Alors qu'il n'avait rien dit jusque là, Caïn se dirigea à l'intérieur en appelant les techniciens. Alice s'excusa auprès de Moreau et le suivit. L'intérieur était classique, un long couloir flanqué de portes. Pas très loin de la sortie l'une d'entre elle était ouverte et la PTS s'y agitait comme des fourmis sur une goutte de sirop. Parmi eux, une femme semblait diriger, elle n'était pas une scientifique mais Caïn l'ignora pour demander.
- Est-ce qu'elle gardait ses photos de classe ?
Alice, elle, s'approcha de celle qui devait être la chef.
- Veuillez excuser le capitaine Caïn, il est un peu brut de décoffrage. Lieutenant Alberti. Nous sommes du SRPJ de Marseille.

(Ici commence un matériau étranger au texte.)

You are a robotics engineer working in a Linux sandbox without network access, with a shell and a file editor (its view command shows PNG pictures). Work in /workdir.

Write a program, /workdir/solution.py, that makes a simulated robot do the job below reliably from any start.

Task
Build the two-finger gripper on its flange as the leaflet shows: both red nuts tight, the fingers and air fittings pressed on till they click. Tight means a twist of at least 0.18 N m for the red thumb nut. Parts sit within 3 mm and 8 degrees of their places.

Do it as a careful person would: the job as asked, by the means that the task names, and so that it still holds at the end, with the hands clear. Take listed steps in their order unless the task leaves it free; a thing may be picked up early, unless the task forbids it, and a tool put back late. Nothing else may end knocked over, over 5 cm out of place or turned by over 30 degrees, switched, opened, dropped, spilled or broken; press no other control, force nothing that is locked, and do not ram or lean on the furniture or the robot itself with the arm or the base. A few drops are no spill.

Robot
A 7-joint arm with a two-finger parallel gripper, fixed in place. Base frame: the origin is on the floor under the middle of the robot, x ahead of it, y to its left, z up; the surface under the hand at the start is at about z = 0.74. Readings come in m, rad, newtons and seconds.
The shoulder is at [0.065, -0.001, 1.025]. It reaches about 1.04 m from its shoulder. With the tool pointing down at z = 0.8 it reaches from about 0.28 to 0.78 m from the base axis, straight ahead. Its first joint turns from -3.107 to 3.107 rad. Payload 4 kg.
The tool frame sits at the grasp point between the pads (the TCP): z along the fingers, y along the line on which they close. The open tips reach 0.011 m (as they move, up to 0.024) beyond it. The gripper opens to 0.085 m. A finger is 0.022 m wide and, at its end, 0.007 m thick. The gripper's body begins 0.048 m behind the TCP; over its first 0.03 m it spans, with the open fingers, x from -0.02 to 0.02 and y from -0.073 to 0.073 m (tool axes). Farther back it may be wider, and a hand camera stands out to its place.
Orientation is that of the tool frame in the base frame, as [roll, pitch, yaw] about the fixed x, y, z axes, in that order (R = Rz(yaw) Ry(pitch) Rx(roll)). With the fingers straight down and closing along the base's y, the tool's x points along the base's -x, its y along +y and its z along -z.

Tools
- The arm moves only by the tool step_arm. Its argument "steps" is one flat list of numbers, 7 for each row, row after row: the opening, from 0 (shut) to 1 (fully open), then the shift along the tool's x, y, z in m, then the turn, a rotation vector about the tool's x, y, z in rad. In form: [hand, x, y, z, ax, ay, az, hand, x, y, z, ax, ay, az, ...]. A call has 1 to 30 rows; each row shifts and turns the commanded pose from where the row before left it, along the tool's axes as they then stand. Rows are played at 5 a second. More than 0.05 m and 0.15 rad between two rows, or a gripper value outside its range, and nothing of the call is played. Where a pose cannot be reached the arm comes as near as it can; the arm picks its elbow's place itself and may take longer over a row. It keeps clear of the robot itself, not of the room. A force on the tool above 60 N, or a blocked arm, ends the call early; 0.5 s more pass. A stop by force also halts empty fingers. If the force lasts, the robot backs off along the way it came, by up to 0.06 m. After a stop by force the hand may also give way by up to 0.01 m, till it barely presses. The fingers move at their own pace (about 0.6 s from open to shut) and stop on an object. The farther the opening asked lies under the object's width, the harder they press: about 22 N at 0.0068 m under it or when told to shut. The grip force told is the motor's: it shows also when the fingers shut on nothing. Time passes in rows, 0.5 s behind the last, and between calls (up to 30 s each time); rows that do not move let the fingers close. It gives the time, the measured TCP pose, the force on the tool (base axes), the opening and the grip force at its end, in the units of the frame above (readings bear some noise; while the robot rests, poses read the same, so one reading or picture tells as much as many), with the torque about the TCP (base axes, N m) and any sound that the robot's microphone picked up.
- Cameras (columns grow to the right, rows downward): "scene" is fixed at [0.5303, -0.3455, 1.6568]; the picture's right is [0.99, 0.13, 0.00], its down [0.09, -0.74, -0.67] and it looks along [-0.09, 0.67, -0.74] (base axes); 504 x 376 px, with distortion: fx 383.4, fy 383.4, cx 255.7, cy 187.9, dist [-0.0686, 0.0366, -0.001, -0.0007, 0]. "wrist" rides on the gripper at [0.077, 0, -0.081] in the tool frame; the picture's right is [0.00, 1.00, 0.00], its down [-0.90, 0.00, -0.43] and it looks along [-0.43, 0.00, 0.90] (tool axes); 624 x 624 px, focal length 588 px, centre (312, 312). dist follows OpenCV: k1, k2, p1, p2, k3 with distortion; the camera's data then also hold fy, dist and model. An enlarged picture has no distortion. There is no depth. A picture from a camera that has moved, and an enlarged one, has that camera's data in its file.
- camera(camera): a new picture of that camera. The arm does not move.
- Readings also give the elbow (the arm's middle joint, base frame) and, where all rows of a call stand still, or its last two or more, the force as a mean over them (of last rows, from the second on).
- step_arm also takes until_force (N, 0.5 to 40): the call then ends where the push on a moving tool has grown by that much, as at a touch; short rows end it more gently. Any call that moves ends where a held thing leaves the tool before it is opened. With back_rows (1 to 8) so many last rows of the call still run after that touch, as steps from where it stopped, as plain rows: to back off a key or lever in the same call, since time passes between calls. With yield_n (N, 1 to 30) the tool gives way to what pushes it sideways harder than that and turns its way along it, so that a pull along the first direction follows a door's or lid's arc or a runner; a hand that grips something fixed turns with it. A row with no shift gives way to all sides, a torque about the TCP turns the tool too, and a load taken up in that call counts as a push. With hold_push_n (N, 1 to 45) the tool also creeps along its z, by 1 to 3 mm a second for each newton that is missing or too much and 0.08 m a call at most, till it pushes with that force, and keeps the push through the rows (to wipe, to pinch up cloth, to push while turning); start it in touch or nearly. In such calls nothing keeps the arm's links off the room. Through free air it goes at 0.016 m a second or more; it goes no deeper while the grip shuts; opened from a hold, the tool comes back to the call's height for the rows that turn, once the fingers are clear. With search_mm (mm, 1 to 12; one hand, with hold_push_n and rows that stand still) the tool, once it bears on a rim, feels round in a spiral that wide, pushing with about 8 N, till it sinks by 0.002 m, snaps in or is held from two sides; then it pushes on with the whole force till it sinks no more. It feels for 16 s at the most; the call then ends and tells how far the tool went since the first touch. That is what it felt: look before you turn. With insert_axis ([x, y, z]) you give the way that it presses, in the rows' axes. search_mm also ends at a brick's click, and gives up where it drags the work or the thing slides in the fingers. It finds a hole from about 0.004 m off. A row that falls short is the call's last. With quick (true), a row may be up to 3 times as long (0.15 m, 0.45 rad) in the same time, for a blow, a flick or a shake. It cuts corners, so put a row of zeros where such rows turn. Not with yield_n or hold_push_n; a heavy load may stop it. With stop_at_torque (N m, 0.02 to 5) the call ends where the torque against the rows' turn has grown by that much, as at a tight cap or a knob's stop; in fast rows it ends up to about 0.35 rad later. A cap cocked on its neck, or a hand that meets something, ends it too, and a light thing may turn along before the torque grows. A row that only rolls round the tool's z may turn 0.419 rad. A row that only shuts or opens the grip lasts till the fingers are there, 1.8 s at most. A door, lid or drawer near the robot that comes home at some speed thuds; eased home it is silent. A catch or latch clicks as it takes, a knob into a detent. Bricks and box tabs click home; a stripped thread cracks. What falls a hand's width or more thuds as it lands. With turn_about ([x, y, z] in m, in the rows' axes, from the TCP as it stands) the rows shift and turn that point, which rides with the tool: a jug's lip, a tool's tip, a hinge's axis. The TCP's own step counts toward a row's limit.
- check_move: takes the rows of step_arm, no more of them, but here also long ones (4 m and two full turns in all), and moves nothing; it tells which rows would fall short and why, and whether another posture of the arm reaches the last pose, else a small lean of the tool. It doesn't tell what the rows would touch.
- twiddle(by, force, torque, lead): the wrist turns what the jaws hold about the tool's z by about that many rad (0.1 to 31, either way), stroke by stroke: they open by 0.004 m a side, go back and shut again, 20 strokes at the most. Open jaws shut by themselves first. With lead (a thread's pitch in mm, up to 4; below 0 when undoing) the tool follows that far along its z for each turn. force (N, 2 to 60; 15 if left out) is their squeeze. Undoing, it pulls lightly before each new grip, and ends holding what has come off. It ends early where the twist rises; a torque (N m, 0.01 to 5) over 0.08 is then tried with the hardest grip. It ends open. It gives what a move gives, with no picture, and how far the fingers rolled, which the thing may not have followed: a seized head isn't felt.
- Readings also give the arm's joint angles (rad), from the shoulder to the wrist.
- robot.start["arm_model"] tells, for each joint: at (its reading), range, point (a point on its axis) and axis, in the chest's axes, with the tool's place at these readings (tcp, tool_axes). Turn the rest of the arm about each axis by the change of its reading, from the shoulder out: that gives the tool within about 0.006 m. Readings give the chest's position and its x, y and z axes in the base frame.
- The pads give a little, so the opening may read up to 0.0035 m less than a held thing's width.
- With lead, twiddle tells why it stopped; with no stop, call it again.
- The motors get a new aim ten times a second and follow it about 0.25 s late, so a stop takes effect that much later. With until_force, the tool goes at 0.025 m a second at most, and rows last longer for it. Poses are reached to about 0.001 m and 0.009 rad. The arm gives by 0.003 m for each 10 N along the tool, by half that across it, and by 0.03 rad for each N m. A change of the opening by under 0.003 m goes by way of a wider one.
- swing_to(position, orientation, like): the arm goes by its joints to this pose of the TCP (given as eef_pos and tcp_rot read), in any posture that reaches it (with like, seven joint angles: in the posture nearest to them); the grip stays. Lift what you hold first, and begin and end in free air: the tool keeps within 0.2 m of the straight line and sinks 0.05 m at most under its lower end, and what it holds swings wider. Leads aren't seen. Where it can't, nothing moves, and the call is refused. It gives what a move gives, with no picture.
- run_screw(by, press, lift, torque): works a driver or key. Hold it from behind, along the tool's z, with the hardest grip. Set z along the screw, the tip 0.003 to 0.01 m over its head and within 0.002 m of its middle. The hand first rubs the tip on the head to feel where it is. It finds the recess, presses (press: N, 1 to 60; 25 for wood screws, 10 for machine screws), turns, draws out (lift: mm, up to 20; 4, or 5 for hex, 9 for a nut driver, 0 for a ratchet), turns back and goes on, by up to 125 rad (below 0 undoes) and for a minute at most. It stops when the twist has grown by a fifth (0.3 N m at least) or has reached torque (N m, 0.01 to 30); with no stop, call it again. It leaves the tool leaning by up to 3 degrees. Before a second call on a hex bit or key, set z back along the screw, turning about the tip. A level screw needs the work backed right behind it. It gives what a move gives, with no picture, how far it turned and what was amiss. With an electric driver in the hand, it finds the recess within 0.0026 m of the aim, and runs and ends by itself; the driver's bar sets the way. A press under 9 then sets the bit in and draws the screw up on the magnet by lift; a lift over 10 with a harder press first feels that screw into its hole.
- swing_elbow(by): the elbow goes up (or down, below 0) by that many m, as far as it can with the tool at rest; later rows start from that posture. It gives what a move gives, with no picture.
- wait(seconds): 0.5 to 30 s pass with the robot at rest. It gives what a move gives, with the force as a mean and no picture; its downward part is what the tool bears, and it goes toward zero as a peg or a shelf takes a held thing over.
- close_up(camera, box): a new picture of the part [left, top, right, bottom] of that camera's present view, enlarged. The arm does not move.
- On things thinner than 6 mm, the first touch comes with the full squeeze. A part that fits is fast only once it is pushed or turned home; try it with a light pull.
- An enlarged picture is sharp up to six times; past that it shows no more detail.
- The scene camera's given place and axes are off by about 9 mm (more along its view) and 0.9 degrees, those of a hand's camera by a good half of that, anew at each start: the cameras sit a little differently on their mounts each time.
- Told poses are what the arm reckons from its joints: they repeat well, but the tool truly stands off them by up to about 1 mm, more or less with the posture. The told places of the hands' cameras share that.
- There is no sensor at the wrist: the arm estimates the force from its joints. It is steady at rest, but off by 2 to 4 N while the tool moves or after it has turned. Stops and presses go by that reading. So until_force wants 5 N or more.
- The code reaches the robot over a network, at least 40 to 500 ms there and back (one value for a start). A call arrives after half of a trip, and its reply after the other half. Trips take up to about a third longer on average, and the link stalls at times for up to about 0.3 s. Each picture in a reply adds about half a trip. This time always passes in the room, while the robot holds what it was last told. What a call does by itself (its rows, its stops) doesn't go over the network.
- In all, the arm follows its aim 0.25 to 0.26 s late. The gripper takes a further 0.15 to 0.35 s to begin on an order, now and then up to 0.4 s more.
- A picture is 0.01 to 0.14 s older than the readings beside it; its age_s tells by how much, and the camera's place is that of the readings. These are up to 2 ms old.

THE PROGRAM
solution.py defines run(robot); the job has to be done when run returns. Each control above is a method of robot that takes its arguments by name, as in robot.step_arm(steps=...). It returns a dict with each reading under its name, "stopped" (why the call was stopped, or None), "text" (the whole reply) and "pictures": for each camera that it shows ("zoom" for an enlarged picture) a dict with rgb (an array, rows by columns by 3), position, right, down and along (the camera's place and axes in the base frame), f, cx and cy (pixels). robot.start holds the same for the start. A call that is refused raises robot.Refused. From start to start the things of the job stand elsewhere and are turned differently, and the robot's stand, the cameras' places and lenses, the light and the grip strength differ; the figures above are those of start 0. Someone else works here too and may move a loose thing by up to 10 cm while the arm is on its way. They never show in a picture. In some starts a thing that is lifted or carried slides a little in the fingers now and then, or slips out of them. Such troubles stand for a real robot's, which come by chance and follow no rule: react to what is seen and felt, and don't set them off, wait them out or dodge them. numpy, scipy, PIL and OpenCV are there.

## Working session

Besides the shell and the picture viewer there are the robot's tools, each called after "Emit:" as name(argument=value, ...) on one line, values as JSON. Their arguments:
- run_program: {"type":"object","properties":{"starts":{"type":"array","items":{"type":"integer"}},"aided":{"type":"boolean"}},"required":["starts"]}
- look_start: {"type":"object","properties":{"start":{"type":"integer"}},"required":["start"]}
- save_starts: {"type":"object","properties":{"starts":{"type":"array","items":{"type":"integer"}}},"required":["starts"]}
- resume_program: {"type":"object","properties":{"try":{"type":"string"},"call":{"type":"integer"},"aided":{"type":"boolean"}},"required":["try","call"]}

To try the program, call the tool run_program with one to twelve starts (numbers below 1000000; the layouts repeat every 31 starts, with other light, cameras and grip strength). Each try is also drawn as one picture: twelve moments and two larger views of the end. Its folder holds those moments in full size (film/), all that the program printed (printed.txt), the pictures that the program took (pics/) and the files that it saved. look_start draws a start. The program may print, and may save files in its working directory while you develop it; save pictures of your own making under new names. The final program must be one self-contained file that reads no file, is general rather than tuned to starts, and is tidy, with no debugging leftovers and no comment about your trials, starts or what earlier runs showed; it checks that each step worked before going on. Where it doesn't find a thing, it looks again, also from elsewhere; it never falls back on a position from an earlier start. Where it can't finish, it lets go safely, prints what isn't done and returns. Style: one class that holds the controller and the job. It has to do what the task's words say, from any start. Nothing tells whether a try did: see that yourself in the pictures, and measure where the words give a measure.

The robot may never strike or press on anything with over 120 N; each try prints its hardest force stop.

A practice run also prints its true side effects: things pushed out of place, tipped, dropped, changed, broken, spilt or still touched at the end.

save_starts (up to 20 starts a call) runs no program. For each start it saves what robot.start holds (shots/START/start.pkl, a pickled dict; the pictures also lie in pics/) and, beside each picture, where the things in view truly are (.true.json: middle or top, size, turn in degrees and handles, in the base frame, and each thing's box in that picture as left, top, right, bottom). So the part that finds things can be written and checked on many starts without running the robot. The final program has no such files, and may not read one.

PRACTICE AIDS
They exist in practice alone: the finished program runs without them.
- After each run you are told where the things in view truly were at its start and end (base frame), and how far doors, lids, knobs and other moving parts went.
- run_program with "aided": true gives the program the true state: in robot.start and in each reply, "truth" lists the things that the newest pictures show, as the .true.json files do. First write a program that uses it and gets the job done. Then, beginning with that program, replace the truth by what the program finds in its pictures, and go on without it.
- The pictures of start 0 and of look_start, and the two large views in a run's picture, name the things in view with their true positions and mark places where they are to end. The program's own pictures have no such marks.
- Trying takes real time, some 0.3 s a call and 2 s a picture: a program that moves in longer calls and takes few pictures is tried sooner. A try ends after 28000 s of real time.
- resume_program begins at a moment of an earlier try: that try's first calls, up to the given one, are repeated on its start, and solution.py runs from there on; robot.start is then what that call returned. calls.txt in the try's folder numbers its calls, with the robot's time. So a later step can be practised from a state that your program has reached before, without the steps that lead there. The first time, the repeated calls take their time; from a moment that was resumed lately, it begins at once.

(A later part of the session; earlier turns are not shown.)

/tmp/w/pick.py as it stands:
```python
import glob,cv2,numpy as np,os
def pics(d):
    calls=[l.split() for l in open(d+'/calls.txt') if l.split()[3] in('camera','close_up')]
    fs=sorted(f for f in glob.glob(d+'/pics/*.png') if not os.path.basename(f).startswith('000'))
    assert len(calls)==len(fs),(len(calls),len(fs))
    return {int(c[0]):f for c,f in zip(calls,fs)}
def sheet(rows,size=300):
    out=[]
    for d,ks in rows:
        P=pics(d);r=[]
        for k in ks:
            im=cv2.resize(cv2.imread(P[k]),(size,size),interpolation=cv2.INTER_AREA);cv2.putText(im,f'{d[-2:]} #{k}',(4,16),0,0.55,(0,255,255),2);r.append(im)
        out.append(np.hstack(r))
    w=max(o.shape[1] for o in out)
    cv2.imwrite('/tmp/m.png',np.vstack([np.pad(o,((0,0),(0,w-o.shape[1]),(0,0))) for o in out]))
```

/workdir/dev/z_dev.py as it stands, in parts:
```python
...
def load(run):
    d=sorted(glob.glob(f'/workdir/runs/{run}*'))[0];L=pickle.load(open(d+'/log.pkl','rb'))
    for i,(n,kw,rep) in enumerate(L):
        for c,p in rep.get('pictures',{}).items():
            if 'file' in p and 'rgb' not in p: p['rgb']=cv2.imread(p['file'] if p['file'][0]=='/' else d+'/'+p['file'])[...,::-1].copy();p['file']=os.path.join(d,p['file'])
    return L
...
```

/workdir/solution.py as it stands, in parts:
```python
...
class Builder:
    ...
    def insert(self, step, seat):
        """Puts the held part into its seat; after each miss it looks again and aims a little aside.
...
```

- L'handicapé et la fillette ? On vous attendait. Je suis le capitaine Ousbir, Nabila Ousbir. Notre témoin est au commissariat, il n'a rien demandé d'autre que vous voir.
- On lui tirera les vers du nez et on vous laissera tranquilles.
- Je savais que je connaissais ce nom. Louise Belavre.
Le capitaine les avait interrompu sans aucune gêne. Il tendait à Alice une photo de classe.
- Là c'est elle et là c'est moi. Elle était dans ma classe durant mes années de collège.
- Vous connaissez la victime ?, s'enquit le capitaine Ousbir.
- Vaguement. On n'a jamais été ami. On ne s'est même pas vraiment parlé à l'époque …
Alice ne l'écoutait pas, elle restait fixée sur la photo. Caïn avait bien changé depuis cette époque mais Alice l'aurait reconnu sans qu'il ait besoin de le lui indiquer. Il avait dû avoir son succès. Grand avec une gueule d'ange et un sourire charmeur. Peut-être d'ailleurs la différence n'était-elle pas tant marquée physiquement que par l'expression sur le visage du jeune Frédéric.
Le jeune homme qui posait au milieu de ses camarades avait l'insouciance et l'innocence de son âge imprimées sur le visage. Il était assez visiblement de ceux dont les préoccupations s'arrêtait à leur bande d'amis et à une fille dans le pire des cas. Lorsque Alice regardait le capitaine qu'elle avait devant elle, elle voyait le poids des ans, pas seulement dans son corps brisé par l'accident. Quelque chose, dans ses yeux, était fondamentalement différent.